SAMPAI akhir Mei 2024 ini, masyarakat masih dibuat terheran dengan sikap (subjektif) pemerintah cq. rezim ini yan memberikan karpet merah kepada perusahaan teknologi informasi StarLink milik CEO Tesla & Space-X Elon Musk.
Tak hanya diberi panggung khusus saat pelaksanaan pembukaan WWF/ World Water Forum minggu lalu di Bali, yang mana lazimnya hanya diberikan kepada tokoh selevel kepala negara/ pemerintahan, namun juga sempat direncanakan meresmikan layanan StarLink-nya bersama Presiden Joko Widodo, namun mendadak urung saat-saat terakhir dan hanya ditemani para menteri.
Masih untung foto yang sempat viral (banyak disebut sebagai "ndoro tuan dan para bedinde"-nya) yang menampilkan Ndoro Elon duduk sendirian seolah-olah dikawal oleh para bedinde yang berdiri rapi di belakangnya tersebut tidak ada sosok kepala negara Indonesia.
Sebab kalaupun hal itu tidak ada dalam foto, sebenarnya perlakuan kepadanya sudah menunjukkan apa yang divisualisasikannya. Mulai dari tahun 2020 lalu Presiden kita sowan khusus kepadanya di Amerika, berbagai Upaya lobi yang coba dilakukan sebelumnya (dan nyaris tidak berhasil) sampai saat foto kemarin, setidaknya sudah merepresentasikan hal tersebut.
Bagaimana tidak? Mulai dari digadang-gadang ditawari akan membuat pabrik mobil listrik/ EV Tesla di Indonesia, kemudian terakhir sekedar hanya memproduksi baterainya saja, semuanya bak pepesan kosong belaka.
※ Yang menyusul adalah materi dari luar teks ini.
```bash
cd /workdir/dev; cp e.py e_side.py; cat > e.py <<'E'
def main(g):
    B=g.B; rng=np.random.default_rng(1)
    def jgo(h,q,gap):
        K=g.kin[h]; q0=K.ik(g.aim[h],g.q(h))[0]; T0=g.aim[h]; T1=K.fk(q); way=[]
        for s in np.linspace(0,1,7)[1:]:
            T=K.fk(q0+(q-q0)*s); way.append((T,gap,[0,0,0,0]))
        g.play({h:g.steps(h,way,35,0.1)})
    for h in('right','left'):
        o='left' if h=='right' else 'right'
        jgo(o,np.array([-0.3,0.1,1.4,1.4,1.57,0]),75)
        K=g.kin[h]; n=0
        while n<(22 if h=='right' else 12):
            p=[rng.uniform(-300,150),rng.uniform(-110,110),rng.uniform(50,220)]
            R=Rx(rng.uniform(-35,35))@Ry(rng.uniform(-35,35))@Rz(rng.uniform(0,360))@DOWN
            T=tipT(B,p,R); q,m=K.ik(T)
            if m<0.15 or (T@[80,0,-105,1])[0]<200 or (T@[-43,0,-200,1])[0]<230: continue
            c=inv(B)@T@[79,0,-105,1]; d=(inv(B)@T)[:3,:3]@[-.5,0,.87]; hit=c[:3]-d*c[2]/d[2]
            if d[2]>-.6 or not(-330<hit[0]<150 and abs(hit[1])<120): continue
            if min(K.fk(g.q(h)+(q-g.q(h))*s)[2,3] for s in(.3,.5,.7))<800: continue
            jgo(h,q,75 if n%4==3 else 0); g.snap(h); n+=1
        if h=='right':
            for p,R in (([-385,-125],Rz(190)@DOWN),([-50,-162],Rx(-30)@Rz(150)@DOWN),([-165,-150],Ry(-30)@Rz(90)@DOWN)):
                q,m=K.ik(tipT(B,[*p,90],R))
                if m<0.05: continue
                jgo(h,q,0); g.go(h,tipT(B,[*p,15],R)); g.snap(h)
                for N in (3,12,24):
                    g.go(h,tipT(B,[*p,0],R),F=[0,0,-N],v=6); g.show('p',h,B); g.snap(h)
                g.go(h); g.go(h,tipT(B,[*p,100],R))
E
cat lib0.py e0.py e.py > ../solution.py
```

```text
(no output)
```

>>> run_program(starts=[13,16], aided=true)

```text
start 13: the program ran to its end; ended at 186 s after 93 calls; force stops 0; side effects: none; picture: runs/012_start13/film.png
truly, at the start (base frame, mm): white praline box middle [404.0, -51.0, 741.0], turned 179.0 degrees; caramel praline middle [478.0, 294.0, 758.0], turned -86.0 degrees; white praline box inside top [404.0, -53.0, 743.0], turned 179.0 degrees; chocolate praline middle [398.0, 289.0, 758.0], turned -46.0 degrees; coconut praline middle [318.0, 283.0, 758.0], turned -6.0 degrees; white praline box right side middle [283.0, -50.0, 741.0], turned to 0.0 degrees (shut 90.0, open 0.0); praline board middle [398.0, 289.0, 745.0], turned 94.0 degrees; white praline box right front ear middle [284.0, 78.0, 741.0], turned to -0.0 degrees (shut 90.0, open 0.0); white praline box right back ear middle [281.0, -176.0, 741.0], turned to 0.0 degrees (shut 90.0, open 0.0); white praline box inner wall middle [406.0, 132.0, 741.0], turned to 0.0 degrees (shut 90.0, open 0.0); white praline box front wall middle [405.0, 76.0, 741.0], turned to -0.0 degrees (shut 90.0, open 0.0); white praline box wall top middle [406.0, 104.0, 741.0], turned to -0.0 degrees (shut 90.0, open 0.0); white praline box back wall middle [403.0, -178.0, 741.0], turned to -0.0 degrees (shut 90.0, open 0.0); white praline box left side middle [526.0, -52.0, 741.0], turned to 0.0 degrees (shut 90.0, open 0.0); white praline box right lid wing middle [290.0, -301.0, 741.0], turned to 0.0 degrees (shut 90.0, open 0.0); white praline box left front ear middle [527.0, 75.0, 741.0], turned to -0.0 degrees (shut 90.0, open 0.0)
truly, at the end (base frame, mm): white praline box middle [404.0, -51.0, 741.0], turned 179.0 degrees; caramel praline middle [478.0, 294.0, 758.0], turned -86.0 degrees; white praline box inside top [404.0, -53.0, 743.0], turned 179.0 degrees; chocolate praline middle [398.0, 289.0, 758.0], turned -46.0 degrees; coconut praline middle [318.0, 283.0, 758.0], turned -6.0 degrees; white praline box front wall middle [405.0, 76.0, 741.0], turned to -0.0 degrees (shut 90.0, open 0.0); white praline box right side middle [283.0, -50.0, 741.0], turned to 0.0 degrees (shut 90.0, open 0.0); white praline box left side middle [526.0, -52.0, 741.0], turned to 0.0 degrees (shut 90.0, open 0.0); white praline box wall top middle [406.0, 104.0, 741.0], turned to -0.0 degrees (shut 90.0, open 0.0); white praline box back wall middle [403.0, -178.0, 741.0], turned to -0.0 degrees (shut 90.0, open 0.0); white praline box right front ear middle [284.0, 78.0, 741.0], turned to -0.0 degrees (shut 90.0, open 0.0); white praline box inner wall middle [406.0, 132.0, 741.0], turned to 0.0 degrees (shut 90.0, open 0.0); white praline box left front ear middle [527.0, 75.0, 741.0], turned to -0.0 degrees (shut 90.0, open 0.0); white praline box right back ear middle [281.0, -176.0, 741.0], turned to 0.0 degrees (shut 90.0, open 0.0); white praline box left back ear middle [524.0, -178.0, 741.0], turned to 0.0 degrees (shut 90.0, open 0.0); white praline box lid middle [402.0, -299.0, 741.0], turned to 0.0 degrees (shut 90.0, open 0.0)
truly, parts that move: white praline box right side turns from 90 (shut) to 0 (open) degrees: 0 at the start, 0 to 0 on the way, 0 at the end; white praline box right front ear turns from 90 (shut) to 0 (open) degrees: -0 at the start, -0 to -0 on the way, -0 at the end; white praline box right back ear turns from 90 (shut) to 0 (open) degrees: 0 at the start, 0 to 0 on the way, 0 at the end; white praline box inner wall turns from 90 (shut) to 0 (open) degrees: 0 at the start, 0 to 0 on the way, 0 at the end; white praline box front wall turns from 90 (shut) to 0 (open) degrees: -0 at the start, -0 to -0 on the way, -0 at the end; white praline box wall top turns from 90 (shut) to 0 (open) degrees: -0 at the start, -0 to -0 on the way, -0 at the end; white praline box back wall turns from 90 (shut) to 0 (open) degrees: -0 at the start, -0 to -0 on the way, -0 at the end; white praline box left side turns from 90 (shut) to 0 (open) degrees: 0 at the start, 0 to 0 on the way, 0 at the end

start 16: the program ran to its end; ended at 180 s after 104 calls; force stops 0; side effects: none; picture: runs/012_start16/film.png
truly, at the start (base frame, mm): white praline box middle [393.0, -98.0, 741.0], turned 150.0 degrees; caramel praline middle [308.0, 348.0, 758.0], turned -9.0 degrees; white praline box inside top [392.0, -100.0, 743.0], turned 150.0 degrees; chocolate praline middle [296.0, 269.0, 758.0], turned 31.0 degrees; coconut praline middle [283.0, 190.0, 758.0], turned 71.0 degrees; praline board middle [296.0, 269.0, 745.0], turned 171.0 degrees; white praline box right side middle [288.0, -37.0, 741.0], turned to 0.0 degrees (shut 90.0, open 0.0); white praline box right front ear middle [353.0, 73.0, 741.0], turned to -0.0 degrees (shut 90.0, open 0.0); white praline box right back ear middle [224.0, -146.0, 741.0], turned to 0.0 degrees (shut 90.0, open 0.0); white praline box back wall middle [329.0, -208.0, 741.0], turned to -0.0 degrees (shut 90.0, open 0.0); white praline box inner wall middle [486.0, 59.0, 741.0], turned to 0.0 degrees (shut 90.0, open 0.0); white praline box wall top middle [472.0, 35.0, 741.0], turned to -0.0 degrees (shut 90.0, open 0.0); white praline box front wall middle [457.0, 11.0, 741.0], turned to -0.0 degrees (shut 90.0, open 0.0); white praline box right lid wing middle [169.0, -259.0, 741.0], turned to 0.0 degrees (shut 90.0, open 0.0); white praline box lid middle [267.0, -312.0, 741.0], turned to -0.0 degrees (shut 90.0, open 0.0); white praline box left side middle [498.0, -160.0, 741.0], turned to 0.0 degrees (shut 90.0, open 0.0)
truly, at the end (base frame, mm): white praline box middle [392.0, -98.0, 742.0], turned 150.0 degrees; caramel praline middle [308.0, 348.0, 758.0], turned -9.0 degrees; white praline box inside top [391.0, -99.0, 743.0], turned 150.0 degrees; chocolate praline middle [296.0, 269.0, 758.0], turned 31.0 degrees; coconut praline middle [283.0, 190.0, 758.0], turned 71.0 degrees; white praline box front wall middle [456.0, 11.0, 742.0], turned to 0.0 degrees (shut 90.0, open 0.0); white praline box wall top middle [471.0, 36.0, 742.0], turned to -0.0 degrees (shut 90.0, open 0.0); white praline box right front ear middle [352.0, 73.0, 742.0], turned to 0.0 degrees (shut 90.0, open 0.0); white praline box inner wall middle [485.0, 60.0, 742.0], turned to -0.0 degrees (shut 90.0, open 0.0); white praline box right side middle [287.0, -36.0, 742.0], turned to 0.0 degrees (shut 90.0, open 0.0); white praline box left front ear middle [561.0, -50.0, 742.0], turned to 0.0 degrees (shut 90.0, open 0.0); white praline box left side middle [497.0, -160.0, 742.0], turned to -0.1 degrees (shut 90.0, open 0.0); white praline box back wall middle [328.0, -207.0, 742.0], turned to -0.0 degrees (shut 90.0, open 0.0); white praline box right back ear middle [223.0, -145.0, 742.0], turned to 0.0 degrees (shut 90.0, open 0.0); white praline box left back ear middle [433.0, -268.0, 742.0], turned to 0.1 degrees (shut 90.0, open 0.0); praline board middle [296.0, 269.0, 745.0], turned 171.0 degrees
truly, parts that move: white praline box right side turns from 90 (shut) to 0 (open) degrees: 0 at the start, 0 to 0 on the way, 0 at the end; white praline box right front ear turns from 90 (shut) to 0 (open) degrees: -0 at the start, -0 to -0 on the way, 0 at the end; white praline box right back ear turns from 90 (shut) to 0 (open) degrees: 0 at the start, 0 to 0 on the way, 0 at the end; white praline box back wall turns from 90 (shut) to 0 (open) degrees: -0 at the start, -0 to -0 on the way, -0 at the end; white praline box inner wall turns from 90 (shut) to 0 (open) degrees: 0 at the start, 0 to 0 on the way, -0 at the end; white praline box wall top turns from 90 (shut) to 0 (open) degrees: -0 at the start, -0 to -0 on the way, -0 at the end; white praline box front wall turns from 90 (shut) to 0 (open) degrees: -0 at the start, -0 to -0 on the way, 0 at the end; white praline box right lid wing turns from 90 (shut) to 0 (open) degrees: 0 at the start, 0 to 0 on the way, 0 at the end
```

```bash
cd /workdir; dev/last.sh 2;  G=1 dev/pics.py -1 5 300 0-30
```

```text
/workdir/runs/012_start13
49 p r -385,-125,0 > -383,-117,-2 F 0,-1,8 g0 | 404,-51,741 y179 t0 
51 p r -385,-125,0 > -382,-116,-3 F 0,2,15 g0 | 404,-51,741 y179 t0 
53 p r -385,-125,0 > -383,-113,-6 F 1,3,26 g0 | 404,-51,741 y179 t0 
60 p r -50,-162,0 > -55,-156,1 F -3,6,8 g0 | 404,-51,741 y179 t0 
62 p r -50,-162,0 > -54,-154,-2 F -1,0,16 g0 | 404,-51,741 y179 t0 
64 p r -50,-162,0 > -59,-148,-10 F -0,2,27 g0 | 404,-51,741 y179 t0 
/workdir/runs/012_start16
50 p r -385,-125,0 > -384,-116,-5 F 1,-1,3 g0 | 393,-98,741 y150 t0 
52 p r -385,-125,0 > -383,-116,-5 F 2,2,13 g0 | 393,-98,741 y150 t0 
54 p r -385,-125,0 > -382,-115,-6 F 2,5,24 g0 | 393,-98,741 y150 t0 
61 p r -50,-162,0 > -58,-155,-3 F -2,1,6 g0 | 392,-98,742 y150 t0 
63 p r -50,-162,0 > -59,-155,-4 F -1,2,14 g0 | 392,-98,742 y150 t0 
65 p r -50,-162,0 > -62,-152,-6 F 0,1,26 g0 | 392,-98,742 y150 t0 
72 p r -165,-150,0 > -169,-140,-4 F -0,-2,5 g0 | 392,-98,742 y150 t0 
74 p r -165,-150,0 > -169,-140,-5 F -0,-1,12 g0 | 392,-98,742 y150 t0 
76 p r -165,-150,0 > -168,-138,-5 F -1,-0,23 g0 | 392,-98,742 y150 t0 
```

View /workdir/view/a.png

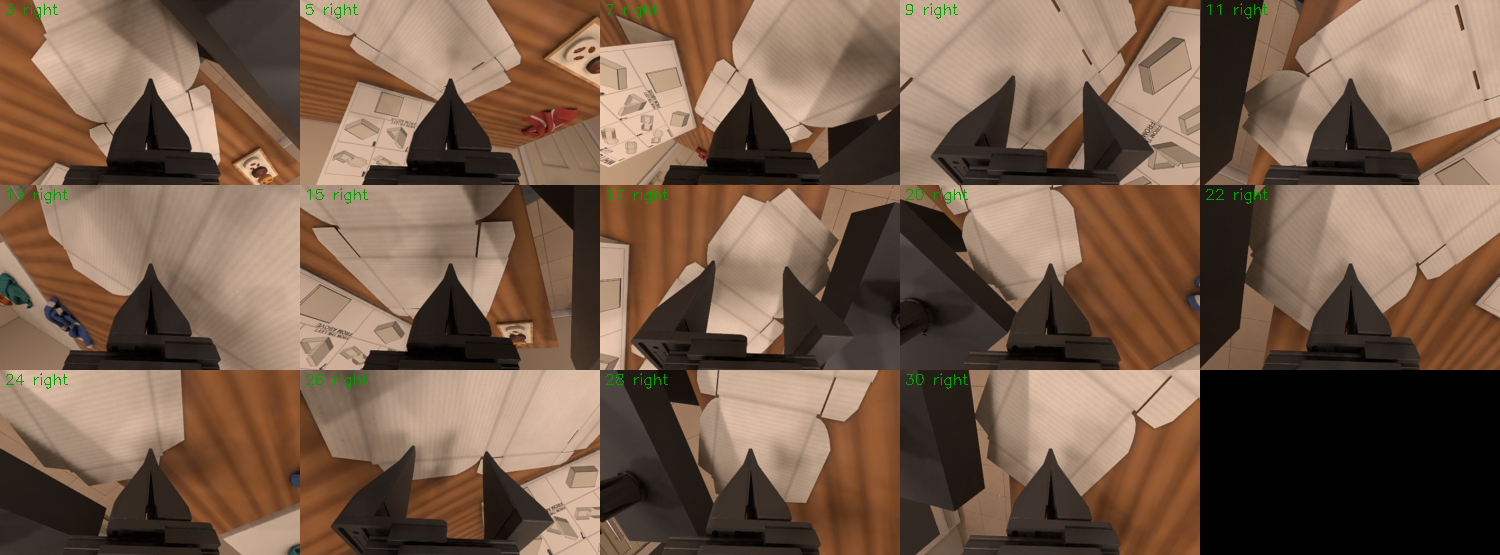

Jadi rencana akan adanya Gigafactory Tesla sebagaimana di China, Meksiko dan Jerman tampaknya masih sekedar omon-omon belaka.
Terakhir meski juga belum mulai direalisasikan, Tesla lebih memilih India dibanding Indonesia untuk rencana besarnya itu. Padahal semua kemudahan sudah diberikan kepadanya tapi tampak masih bertepuk sebelah tangan saja.
Bisnis lain akhirnya sebagai jurus pamungkas yang ditawarkan kepada Elon Musk adalah produk teknologi informasi dan dijawabnya dengan StarLink, dimana sekaligus ada tiga teknologi yang langsung ditawarkannya:
1. Sebagai Backbone infrastruktur, dimana Satelit LEO/ Low Earth Orbital bisa menggantikan fungsi BTS/ Base Transceiver Station dan FO/ Fiber Optic, 2. Sebagai ISP/ Internet Service Provider alias penyelenggara jasa internet dan 3. Sekaligus sebagai platform digital bersama kontennya.
Dengan kata lain memang StarLink ini paket komplet, mulai dari hulu sampai hilirnya disediakan semuanya, "Palugada" kata orang-orang, alias apa lu mau gue ada.
Tetapi layaknya perusahaan yang akan beroperasi di Indonesia, seharusnya semua mengikuti aturan main yang sudah ditetapkan pemerintah yang waras.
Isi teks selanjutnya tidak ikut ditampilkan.